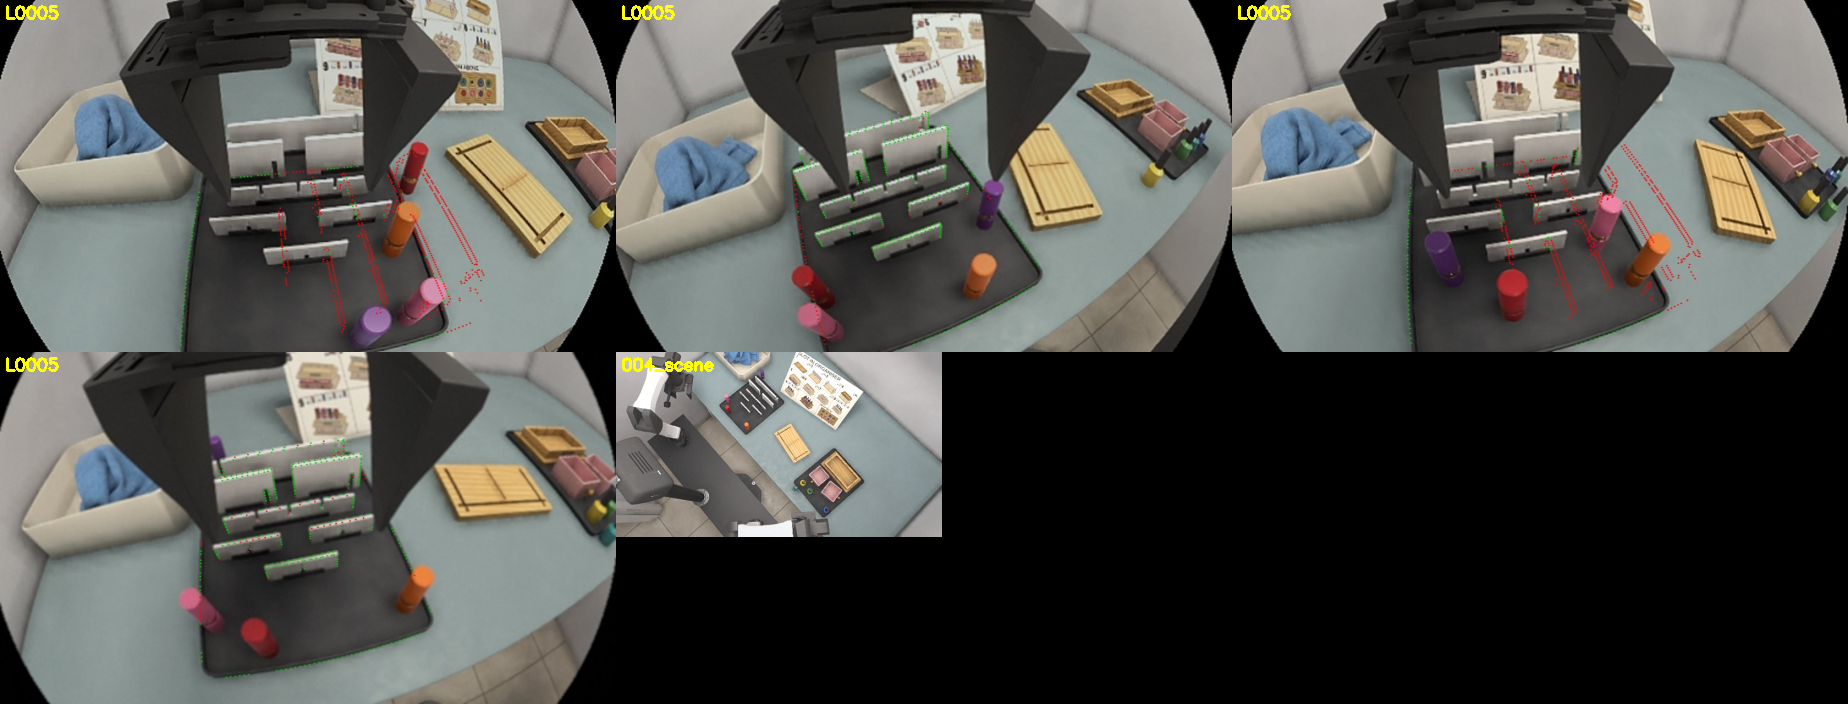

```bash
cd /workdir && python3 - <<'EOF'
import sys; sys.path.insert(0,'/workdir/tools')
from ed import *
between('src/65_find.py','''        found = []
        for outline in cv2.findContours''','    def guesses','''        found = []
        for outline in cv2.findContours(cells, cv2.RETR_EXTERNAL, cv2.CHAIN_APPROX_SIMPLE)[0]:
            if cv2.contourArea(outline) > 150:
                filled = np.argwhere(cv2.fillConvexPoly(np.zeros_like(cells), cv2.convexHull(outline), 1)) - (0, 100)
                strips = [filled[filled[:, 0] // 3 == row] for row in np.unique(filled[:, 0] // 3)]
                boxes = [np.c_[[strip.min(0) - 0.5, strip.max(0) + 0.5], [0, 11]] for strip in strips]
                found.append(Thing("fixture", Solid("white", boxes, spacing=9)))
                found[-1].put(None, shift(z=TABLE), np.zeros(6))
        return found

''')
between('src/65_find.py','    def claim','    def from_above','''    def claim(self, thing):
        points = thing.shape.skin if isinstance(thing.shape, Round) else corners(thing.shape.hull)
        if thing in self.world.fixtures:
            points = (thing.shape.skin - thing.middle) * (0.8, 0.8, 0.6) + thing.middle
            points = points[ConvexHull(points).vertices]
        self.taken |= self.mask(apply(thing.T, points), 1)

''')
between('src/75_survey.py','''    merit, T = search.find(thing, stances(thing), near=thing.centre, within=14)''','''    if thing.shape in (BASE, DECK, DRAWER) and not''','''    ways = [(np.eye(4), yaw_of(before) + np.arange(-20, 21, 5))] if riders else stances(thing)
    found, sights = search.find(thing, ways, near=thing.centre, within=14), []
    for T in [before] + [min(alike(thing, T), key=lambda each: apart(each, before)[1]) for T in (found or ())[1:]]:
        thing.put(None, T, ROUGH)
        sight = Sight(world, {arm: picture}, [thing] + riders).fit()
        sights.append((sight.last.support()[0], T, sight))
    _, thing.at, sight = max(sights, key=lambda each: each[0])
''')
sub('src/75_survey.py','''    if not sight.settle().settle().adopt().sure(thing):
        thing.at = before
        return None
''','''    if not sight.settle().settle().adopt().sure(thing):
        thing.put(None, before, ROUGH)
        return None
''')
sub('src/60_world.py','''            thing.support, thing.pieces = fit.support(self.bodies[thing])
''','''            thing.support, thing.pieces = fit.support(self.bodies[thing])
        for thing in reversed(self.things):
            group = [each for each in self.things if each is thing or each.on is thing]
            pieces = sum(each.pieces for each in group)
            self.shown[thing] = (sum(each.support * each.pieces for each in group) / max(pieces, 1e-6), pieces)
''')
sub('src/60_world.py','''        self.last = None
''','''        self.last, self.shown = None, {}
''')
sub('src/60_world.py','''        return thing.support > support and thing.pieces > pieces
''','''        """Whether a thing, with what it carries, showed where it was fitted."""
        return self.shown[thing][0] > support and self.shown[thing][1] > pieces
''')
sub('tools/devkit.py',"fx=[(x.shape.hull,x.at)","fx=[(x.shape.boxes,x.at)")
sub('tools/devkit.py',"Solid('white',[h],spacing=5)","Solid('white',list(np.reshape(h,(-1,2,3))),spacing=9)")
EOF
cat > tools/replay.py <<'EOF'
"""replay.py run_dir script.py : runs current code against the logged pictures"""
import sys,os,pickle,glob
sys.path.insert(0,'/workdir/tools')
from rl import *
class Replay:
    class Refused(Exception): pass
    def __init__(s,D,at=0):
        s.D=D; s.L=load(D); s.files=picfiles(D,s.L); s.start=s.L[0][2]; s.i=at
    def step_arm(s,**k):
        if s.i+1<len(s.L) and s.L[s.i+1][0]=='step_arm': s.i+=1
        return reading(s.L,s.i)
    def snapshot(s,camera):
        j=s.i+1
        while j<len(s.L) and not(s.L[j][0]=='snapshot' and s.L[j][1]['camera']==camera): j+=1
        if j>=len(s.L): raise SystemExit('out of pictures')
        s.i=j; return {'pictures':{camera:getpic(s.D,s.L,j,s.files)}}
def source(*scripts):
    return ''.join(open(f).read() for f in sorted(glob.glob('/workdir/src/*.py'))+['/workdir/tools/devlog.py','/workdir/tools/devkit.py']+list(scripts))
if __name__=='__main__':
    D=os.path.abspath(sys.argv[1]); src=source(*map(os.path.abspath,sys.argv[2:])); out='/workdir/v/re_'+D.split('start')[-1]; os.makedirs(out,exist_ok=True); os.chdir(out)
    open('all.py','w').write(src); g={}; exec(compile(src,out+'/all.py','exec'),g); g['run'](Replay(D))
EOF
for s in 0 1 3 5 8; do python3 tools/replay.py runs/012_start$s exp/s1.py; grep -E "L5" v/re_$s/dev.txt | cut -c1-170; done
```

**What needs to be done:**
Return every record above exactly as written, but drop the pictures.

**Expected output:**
```bash
cd /workdir && python3 - <<'EOF'
import sys; sys.path.insert(0,'/workdir/tools')
from ed import *
between('src/65_find.py','''        found = []
        for outline in cv2.findContours''','    def guesses','''        found = []
        for outline in cv2.findContours(cells, cv2.RETR_EXTERNAL, cv2.CHAIN_APPROX_SIMPLE)[0]:
            if cv2.contourArea(outline) > 150:
                filled = np.argwhere(cv2.fillConvexPoly(np.zeros_like(cells), cv2.convexHull(outline), 1)) - (0, 100)
                strips = [filled[filled[:, 0] // 3 == row] for row in np.unique(filled[:, 0] // 3)]
                boxes = [np.c_[[strip.min(0) - 0.5, strip.max(0) + 0.5], [0, 11]] for strip in strips]
                found.append(Thing("fixture", Solid("white", boxes, spacing=9)))
                found[-1].put(None, shift(z=TABLE), np.zeros(6))
        return found

''')
between('src/65_find.py','    def claim','    def from_above','''    def claim(self, thing):
        points = thing.shape.skin if isinstance(thing.shape, Round) else corners(thing.shape.hull)
        if thing in self.world.fixtures:
            points = (thing.shape.skin - thing.middle) * (0.8, 0.8, 0.6) + thing.middle
            points = points[ConvexHull(points).vertices]
        self.taken |= self.mask(apply(thing.T, points), 1)

''')
between('src/75_survey.py','''    merit, T = search.find(thing, stances(thing), near=thing.centre, within=14)''','''    if thing.shape in (BASE, DECK, DRAWER) and not''','''    ways = [(np.eye(4), yaw_of(before) + np.arange(-20, 21, 5))] if riders else stances(thing)
    found, sights = search.find(thing, ways, near=thing.centre, within=14), []
    for T in [before] + [min(alike(thing, T), key=lambda each: apart(each, before)[1]) for T in (found or ())[1:]]:
        thing.put(None, T, ROUGH)
        sight = Sight(world, {arm: picture}, [thing] + riders).fit()
        sights.append((sight.last.support()[0], T, sight))
    _, thing.at, sight = max(sights, key=lambda each: each[0])
''')
sub('src/75_survey.py','''    if not sight.settle().settle().adopt().sure(thing):
        thing.at = before
        return None
''','''    if not sight.settle().settle().adopt().sure(thing):
        thing.put(None, before, ROUGH)
        return None
''')
sub('src/60_world.py','''            thing.support, thing.pieces = fit.support(self.bodies[thing])
''','''            thing.support, thing.pieces = fit.support(self.bodies[thing])
        for thing in reversed(self.things):
            group = [each for each in self.things if each is thing or each.on is thing]
            pieces = sum(each.pieces for each in group)
            self.shown[thing] = (sum(each.support * each.pieces for each in group) / max(pieces, 1e-6), pieces)
''')
sub('src/60_world.py','''        self.last = None
''','''        self.last, self.shown = None, {}
''')
sub('src/60_world.py','''        return thing.support > support and thing.pieces > pieces
''','''        """Whether a thing, with what it carries, showed where it was fitted."""
        return self.shown[thing][0] > support and self.shown[thing][1] > pieces
''')
sub('tools/devkit.py',"fx=[(x.shape.hull,x.at)","fx=[(x.shape.boxes,x.at)")
sub('tools/devkit.py',"Solid('white',[h],spacing=5)","Solid('white',list(np.reshape(h,(-1,2,3))),spacing=9)")
EOF
cat > tools/replay.py <<'EOF'
"""replay.py run_dir script.py : runs current code against the logged pictures"""
import sys,os,pickle,glob
sys.path.insert(0,'/workdir/tools')
from rl import *
class Replay:
    class Refused(Exception): pass
    def __init__(s,D,at=0):
        s.D=D; s.L=load(D); s.files=picfiles(D,s.L); s.start=s.L[0][2]; s.i=at
    def step_arm(s,**k):
        if s.i+1<len(s.L) and s.L[s.i+1][0]=='step_arm': s.i+=1
        return reading(s.L,s.i)
    def snapshot(s,camera):
        j=s.i+1
        while j<len(s.L) and not(s.L[j][0]=='snapshot' and s.L[j][1]['camera']==camera): j+=1
        if j>=len(s.L): raise SystemExit('out of pictures')
        s.i=j; return {'pictures':{camera:getpic(s.D,s.L,j,s.files)}}
def source(*scripts):
    return ''.join(open(f).read() for f in sorted(glob.glob('/workdir/src/*.py'))+['/workdir/tools/devlog.py','/workdir/tools/devkit.py']+list(scripts))
if __name__=='__main__':
    D=os.path.abspath(sys.argv[1]); src=source(*map(os.path.abspath,sys.argv[2:])); out='/workdir/v/re_'+D.split('start')[-1]; os.makedirs(out,exist_ok=True); os.chdir(out)
    open('all.py','w').write(src); g={}; exec(compile(src,out+'/all.py','exec'),g); g['run'](Replay(D))
EOF
for s in 0 1 3 5 8; do python3 tools/replay.py runs/012_start$s exp/s1.py; grep -E "L5" v/re_$s/dev.txt | cut -c1-170; done
```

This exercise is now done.